Em 1977, Tuiskon Dick, então diretor do centro de Biociências da UFRGS, cumpriu uma promessa feita anos antes e montou na universidade um laboratório com condições adequadas para que Izquierdo retornasse. Dick não aceitara a demissão de Izquierdo e lhe havia concedido uma licença por tempo indeterminado. A volta a Porto Alegre foi definitiva. Izquierdo permaneceu na UFRGS até sua aposentadoria em 2003 e depois migrou para a Pontifícia Universidade Católica do Rio Grande do Sul (PUC-RS), onde ajudou a criar e dirigir o Instituto do Cérebro. “Fui um neurocientista argentino durante a primeira metade da minha vida e um neurocientista brasileiro na segunda metade. Legalmente, tenho as duas nacionalidades, o que me deixa feliz por ter conseguido instalar nos dois países centros de pesquisa em memória e bons centros de neurociências”, escreveu em 2011.
Teve uma carreira prolífica. Publicou mais de 600 artigos científicos, citados ao menos 25,7 mil vezes por outros grupos. Seus trabalhos ajudaram a desvendar os mecanismos bioquímicos que o cérebro usa para registrar e reter informações novas e também para resgatá-las, modificá-las e até se desfazer delas.

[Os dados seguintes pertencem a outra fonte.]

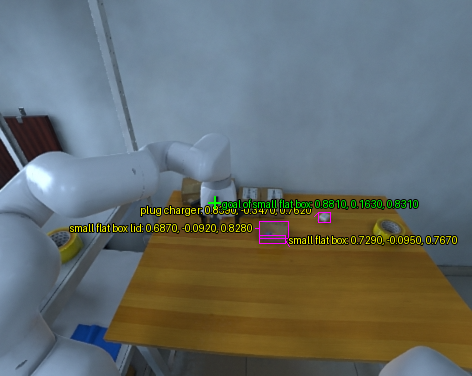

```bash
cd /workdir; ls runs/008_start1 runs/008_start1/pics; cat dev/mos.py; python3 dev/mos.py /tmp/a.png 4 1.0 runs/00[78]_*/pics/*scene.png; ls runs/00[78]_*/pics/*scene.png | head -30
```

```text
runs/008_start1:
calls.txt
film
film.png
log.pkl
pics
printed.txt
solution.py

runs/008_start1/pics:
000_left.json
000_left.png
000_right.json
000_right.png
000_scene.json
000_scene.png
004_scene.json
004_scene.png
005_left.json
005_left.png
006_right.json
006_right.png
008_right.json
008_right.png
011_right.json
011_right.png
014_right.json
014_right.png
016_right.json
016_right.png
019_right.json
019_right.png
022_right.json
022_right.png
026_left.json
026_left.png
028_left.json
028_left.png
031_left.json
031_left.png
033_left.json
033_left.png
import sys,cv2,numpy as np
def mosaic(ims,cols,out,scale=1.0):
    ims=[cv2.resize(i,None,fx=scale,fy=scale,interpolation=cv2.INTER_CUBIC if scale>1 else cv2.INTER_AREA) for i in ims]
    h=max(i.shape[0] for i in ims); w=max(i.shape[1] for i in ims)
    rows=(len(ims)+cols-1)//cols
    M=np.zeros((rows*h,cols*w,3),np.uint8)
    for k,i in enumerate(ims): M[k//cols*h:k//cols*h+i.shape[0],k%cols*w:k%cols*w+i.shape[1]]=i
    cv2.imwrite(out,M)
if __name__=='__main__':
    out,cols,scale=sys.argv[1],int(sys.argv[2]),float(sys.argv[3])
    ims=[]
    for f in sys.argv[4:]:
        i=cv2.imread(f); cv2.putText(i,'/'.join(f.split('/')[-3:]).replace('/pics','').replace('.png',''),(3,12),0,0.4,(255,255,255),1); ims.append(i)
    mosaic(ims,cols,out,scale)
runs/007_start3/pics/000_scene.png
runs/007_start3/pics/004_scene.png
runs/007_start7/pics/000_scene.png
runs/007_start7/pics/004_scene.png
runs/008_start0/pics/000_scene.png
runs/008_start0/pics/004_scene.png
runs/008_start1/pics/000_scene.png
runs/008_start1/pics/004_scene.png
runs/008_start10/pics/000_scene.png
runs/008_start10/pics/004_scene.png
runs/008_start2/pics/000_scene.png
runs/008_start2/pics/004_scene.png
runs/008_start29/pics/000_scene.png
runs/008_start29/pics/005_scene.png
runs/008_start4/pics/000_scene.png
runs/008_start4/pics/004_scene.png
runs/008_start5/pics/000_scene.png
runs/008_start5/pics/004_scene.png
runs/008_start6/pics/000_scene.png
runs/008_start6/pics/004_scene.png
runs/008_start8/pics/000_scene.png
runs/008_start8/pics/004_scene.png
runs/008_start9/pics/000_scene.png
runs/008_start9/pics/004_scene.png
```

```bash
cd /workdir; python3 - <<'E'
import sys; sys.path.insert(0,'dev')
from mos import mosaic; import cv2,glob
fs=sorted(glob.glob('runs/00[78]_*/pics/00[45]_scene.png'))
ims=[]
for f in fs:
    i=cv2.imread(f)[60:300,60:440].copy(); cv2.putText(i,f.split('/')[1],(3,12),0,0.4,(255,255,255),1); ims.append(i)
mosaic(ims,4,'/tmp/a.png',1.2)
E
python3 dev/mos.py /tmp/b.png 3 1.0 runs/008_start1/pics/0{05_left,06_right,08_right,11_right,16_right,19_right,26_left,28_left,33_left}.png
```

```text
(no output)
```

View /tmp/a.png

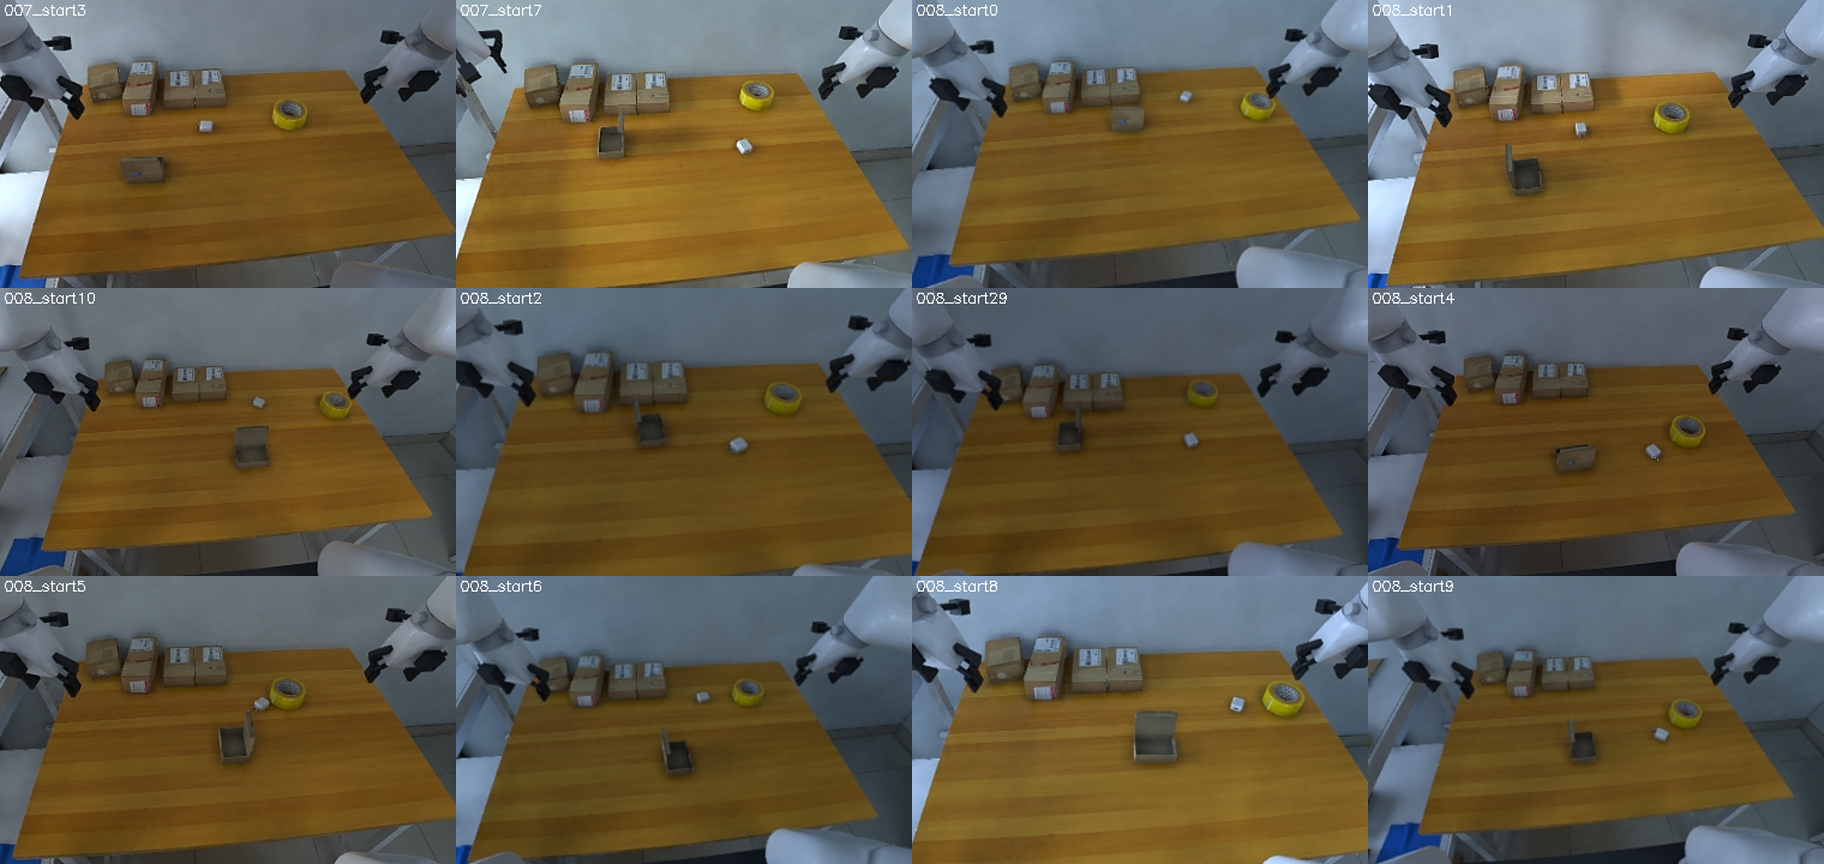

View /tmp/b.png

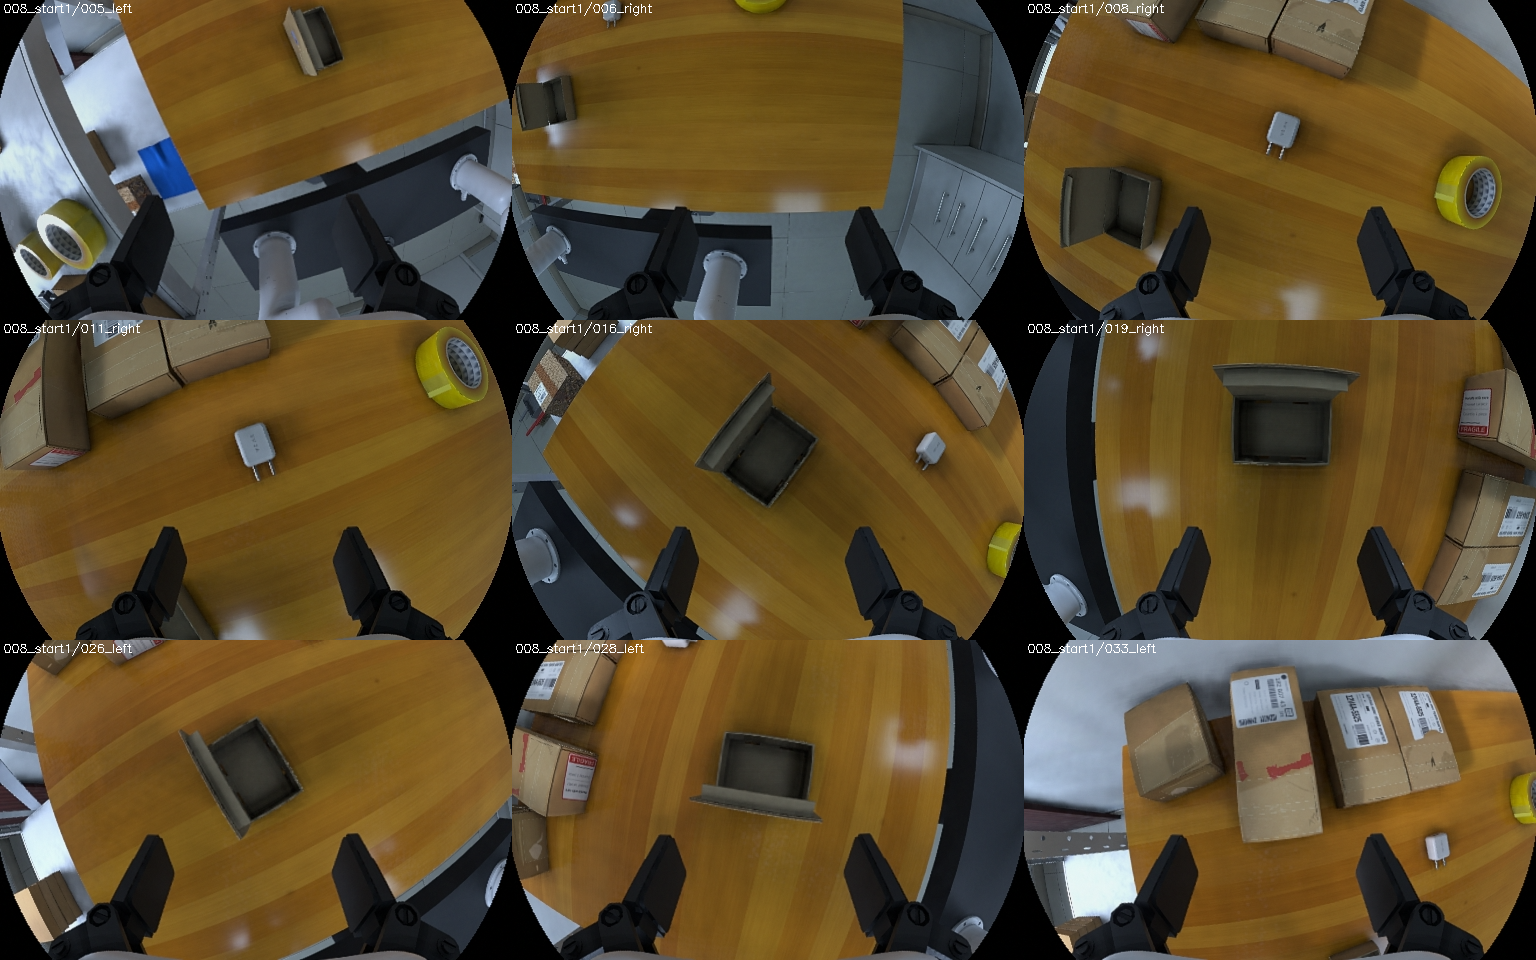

Ele também demonstrou que as memórias de curta duração e de longa duração são independentes, formadas por processos que ocorrem em paralelo. “Seus trabalhos sobre extinção da memória têm uma aplicação potencial importante no tratamento de estresse pós-traumático”, conta o bioquímico Sergio Ferreira, da Universidade Federal do Rio de Janeiro (UFRJ), que estuda doenças neurodegenerativas.
“Ele foi realmente um pioneiro e uma voz de clareza em um campo de estudo às vezes confuso e controverso”, afirma o neurocientista Mark Bear, pesquisador do Instituto Picower de Aprendizado e Memória do Instituto de Tecnologia de Massachusetts (MIT). “Seu trabalho guiou alguns de nossos experimentos-chave, e sempre replicamos o que ele descobriu. Esse é um dos maiores elogios que posso oferecer.”
Izquierdo orientou 50 dissertações de mestrado e 62 teses de doutorado, além de ter escrito livros técnicos, de divulgação científica e de literatura. Recebeu mais de 140 prêmios e títulos e foi membro da Academia Brasileira de Ciências e da Academia Nacional de Ciências dos Estados Unidos. “Iván era uma figura muito querida. Fez muito pela ciência brasileira, pela dimensão mundial que sua contribuição científica atingiu”, afirma o neurocientista Roberto Lent, da UFRJ, e coordenador do Instituto Nacional de Neurociência Translacional, do qual Izquierdo participou até recentemente.
Iván Izquierdo morreu aos 83 anos em sua casa, em Porto Alegre, no dia 9 de fevereiro, em decorrência de uma pneumonia bacteriana. Tinha sinais leves de Parkinson e fazia algumas semanas que havia se recuperado de um quadro grave de Covid-19. Deixa a mulher, dois filhos e quatro netos. Frustrado por não ter conseguido se dedicar ao violão clássico, deliciava-se quando era acordado em algumas noites por seu neto Felipe tocando músicas de Johann Sebastian Bach, Ferdinando Sor ou Francisco Tárrega. “É o mais perto do céu que se pode chegar ainda em vida”, deixou registrado.